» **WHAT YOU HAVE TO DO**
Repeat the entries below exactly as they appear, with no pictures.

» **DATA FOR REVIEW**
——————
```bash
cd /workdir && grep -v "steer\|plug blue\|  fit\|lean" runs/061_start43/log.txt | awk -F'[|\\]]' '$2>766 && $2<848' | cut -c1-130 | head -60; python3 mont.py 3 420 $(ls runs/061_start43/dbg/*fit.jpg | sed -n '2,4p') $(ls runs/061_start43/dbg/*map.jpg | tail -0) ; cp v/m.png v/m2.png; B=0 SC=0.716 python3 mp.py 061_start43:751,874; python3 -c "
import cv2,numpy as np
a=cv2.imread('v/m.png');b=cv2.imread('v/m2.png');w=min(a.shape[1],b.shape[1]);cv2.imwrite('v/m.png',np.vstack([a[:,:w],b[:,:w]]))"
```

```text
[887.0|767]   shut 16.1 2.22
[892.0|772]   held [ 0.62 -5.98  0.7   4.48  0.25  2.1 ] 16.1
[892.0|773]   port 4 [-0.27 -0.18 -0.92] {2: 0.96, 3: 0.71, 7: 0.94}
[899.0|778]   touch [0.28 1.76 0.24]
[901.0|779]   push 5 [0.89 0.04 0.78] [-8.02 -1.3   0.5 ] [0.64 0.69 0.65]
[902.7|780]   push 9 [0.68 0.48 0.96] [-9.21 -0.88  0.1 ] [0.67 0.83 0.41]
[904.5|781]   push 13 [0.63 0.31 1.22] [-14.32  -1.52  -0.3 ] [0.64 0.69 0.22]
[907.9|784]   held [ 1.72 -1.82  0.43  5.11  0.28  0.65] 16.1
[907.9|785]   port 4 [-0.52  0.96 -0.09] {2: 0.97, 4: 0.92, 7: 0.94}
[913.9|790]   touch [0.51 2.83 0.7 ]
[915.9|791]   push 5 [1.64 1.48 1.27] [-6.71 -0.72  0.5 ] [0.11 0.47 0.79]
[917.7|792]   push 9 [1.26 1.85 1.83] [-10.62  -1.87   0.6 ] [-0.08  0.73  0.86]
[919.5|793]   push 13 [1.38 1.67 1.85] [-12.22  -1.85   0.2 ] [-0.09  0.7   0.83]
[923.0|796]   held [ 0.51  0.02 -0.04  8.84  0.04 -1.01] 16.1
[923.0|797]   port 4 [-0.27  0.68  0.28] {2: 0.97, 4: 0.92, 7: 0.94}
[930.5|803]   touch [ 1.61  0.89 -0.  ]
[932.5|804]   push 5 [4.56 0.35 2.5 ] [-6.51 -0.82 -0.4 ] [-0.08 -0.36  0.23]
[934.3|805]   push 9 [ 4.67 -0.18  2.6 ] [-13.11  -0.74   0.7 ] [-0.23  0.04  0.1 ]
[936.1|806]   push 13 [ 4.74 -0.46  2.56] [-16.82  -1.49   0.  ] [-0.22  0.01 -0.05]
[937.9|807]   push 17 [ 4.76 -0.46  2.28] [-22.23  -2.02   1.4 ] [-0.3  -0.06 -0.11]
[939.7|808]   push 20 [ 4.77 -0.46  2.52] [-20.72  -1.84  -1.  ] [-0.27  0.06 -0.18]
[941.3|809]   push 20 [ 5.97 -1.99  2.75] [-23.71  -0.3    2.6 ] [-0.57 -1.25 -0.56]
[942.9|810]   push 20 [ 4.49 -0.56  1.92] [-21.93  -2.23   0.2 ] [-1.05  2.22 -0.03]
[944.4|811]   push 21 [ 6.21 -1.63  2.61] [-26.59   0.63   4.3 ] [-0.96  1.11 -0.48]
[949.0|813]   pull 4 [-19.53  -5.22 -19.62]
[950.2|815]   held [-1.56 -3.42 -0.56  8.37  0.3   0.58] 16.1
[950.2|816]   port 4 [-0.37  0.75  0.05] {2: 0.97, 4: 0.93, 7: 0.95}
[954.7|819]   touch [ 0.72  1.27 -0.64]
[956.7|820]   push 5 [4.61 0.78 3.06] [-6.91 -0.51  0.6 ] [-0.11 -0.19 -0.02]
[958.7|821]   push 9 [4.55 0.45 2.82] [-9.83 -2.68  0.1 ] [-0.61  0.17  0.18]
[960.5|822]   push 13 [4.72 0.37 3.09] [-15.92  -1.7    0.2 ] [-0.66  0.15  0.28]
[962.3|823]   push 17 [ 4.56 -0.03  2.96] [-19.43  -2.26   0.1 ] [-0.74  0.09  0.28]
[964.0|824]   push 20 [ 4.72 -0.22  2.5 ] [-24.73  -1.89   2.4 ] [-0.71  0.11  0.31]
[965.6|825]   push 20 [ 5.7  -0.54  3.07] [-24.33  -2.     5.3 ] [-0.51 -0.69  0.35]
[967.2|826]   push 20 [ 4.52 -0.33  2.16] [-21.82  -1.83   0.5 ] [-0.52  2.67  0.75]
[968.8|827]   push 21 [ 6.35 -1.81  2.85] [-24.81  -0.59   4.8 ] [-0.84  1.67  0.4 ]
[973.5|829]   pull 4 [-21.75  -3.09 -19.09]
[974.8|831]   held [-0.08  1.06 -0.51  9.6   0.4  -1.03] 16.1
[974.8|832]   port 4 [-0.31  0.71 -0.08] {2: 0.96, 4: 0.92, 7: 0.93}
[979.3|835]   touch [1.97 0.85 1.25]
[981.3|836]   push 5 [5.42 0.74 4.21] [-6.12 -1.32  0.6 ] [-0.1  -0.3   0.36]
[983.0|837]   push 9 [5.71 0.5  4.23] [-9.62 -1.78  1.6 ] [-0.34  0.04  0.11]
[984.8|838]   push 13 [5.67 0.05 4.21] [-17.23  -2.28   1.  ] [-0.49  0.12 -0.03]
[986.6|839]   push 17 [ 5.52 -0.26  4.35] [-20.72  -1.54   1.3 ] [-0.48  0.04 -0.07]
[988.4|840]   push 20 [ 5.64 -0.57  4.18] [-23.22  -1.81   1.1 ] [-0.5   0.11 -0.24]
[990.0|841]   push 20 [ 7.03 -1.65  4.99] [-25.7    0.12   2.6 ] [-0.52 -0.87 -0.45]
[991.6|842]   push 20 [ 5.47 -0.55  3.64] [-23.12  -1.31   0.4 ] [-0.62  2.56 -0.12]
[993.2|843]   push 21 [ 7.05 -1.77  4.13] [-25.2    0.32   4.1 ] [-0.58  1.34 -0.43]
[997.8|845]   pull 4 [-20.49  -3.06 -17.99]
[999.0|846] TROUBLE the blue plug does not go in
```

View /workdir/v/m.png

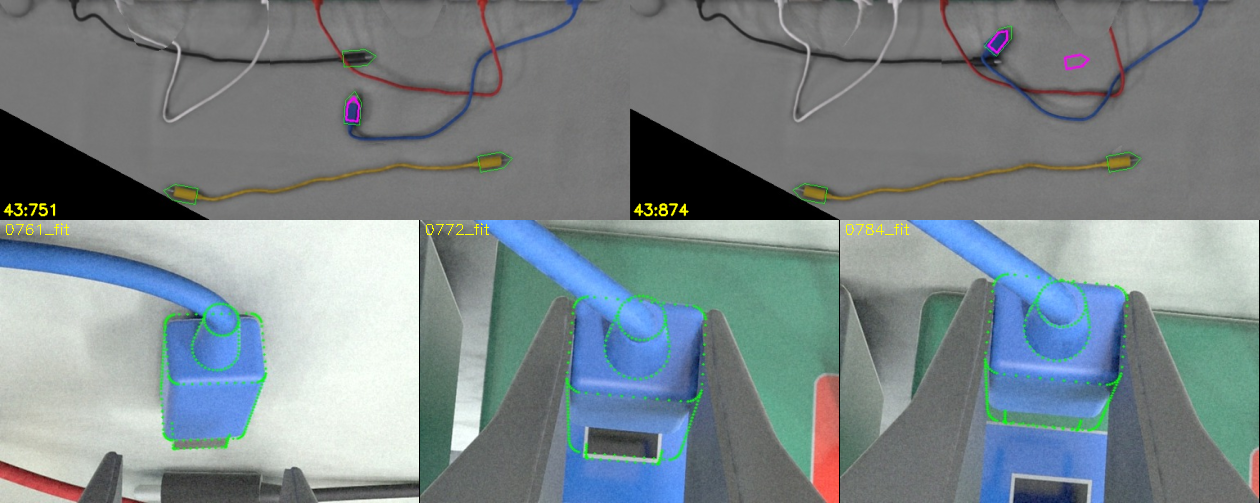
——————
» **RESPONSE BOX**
```bash
cd /workdir && grep -v "steer\|plug blue\|  fit\|lean" runs/061_start43/log.txt | awk -F'[|\\]]' '$2>766 && $2<848' | cut -c1-130 | head -60; python3 mont.py 3 420 $(ls runs/061_start43/dbg/*fit.jpg | sed -n '2,4p') $(ls runs/061_start43/dbg/*map.jpg | tail -0) ; cp v/m.png v/m2.png; B=0 SC=0.716 python3 mp.py 061_start43:751,874; python3 -c "
import cv2,numpy as np
a=cv2.imread('v/m.png');b=cv2.imread('v/m2.png');w=min(a.shape[1],b.shape[1]);cv2.imwrite('v/m.png',np.vstack([a[:,:w],b[:,:w]]))"
```

```text
[887.0|767]   shut 16.1 2.22
[892.0|772]   held [ 0.62 -5.98  0.7   4.48  0.25  2.1 ] 16.1
[892.0|773]   port 4 [-0.27 -0.18 -0.92] {2: 0.96, 3: 0.71, 7: 0.94}
[899.0|778]   touch [0.28 1.76 0.24]
[901.0|779]   push 5 [0.89 0.04 0.78] [-8.02 -1.3   0.5 ] [0.64 0.69 0.65]
[902.7|780]   push 9 [0.68 0.48 0.96] [-9.21 -0.88  0.1 ] [0.67 0.83 0.41]
[904.5|781]   push 13 [0.63 0.31 1.22] [-14.32  -1.52  -0.3 ] [0.64 0.69 0.22]
[907.9|784]   held [ 1.72 -1.82  0.43  5.11  0.28  0.65] 16.1
[907.9|785]   port 4 [-0.52  0.96 -0.09] {2: 0.97, 4: 0.92, 7: 0.94}
[913.9|790]   touch [0.51 2.83 0.7 ]
[915.9|791]   push 5 [1.64 1.48 1.27] [-6.71 -0.72  0.5 ] [0.11 0.47 0.79]
[917.7|792]   push 9 [1.26 1.85 1.83] [-10.62  -1.87   0.6 ] [-0.08  0.73  0.86]
[919.5|793]   push 13 [1.38 1.67 1.85] [-12.22  -1.85   0.2 ] [-0.09  0.7   0.83]
[923.0|796]   held [ 0.51  0.02 -0.04  8.84  0.04 -1.01] 16.1
[923.0|797]   port 4 [-0.27  0.68  0.28] {2: 0.97, 4: 0.92, 7: 0.94}
[930.5|803]   touch [ 1.61  0.89 -0.  ]
[932.5|804]   push 5 [4.56 0.35 2.5 ] [-6.51 -0.82 -0.4 ] [-0.08 -0.36  0.23]
[934.3|805]   push 9 [ 4.67 -0.18  2.6 ] [-13.11  -0.74   0.7 ] [-0.23  0.04  0.1 ]
[936.1|806]   push 13 [ 4.74 -0.46  2.56] [-16.82  -1.49   0.  ] [-0.22  0.01 -0.05]
[937.9|807]   push 17 [ 4.76 -0.46  2.28] [-22.23  -2.02   1.4 ] [-0.3  -0.06 -0.11]
[939.7|808]   push 20 [ 4.77 -0.46  2.52] [-20.72  -1.84  -1.  ] [-0.27  0.06 -0.18]
[941.3|809]   push 20 [ 5.97 -1.99  2.75] [-23.71  -0.3    2.6 ] [-0.57 -1.25 -0.56]
[942.9|810]   push 20 [ 4.49 -0.56  1.92] [-21.93  -2.23   0.2 ] [-1.05  2.22 -0.03]
[944.4|811]   push 21 [ 6.21 -1.63  2.61] [-26.59   0.63   4.3 ] [-0.96  1.11 -0.48]
[949.0|813]   pull 4 [-19.53  -5.22 -19.62]
[950.2|815]   held [-1.56 -3.42 -0.56  8.37  0.3   0.58] 16.1
[950.2|816]   port 4 [-0.37  0.75  0.05] {2: 0.97, 4: 0.93, 7: 0.95}
[954.7|819]   touch [ 0.72  1.27 -0.64]
[956.7|820]   push 5 [4.61 0.78 3.06] [-6.91 -0.51  0.6 ] [-0.11 -0.19 -0.02]
[958.7|821]   push 9 [4.55 0.45 2.82] [-9.83 -2.68  0.1 ] [-0.61  0.17  0.18]
[960.5|822]   push 13 [4.72 0.37 3.09] [-15.92  -1.7    0.2 ] [-0.66  0.15  0.28]
[962.3|823]   push 17 [ 4.56 -0.03  2.96] [-19.43  -2.26   0.1 ] [-0.74  0.09  0.28]
[964.0|824]   push 20 [ 4.72 -0.22  2.5 ] [-24.73  -1.89   2.4 ] [-0.71  0.11  0.31]
[965.6|825]   push 20 [ 5.7  -0.54  3.07] [-24.33  -2.     5.3 ] [-0.51 -0.69  0.35]
[967.2|826]   push 20 [ 4.52 -0.33  2.16] [-21.82  -1.83   0.5 ] [-0.52  2.67  0.75]
[968.8|827]   push 21 [ 6.35 -1.81  2.85] [-24.81  -0.59   4.8 ] [-0.84  1.67  0.4 ]
[973.5|829]   pull 4 [-21.75  -3.09 -19.09]
[974.8|831]   held [-0.08  1.06 -0.51  9.6   0.4  -1.03] 16.1
[974.8|832]   port 4 [-0.31  0.71 -0.08] {2: 0.96, 4: 0.92, 7: 0.93}
[979.3|835]   touch [1.97 0.85 1.25]
[981.3|836]   push 5 [5.42 0.74 4.21] [-6.12 -1.32  0.6 ] [-0.1  -0.3   0.36]
[983.0|837]   push 9 [5.71 0.5  4.23] [-9.62 -1.78  1.6 ] [-0.34  0.04  0.11]
[984.8|838]   push 13 [5.67 0.05 4.21] [-17.23  -2.28   1.  ] [-0.49  0.12 -0.03]
[986.6|839]   push 17 [ 5.52 -0.26  4.35] [-20.72  -1.54   1.3 ] [-0.48  0.04 -0.07]
[988.4|840]   push 20 [ 5.64 -0.57  4.18] [-23.22  -1.81   1.1 ] [-0.5   0.11 -0.24]
[990.0|841]   push 20 [ 7.03 -1.65  4.99] [-25.7    0.12   2.6 ] [-0.52 -0.87 -0.45]
[991.6|842]   push 20 [ 5.47 -0.55  3.64] [-23.12  -1.31   0.4 ] [-0.62  2.56 -0.12]
[993.2|843]   push 21 [ 7.05 -1.77  4.13] [-25.2    0.32   4.1 ] [-0.58  1.34 -0.43]
[997.8|845]   pull 4 [-20.49  -3.06 -17.99]
[999.0|846] TROUBLE the blue plug does not go in
```

View /workdir/v/m.png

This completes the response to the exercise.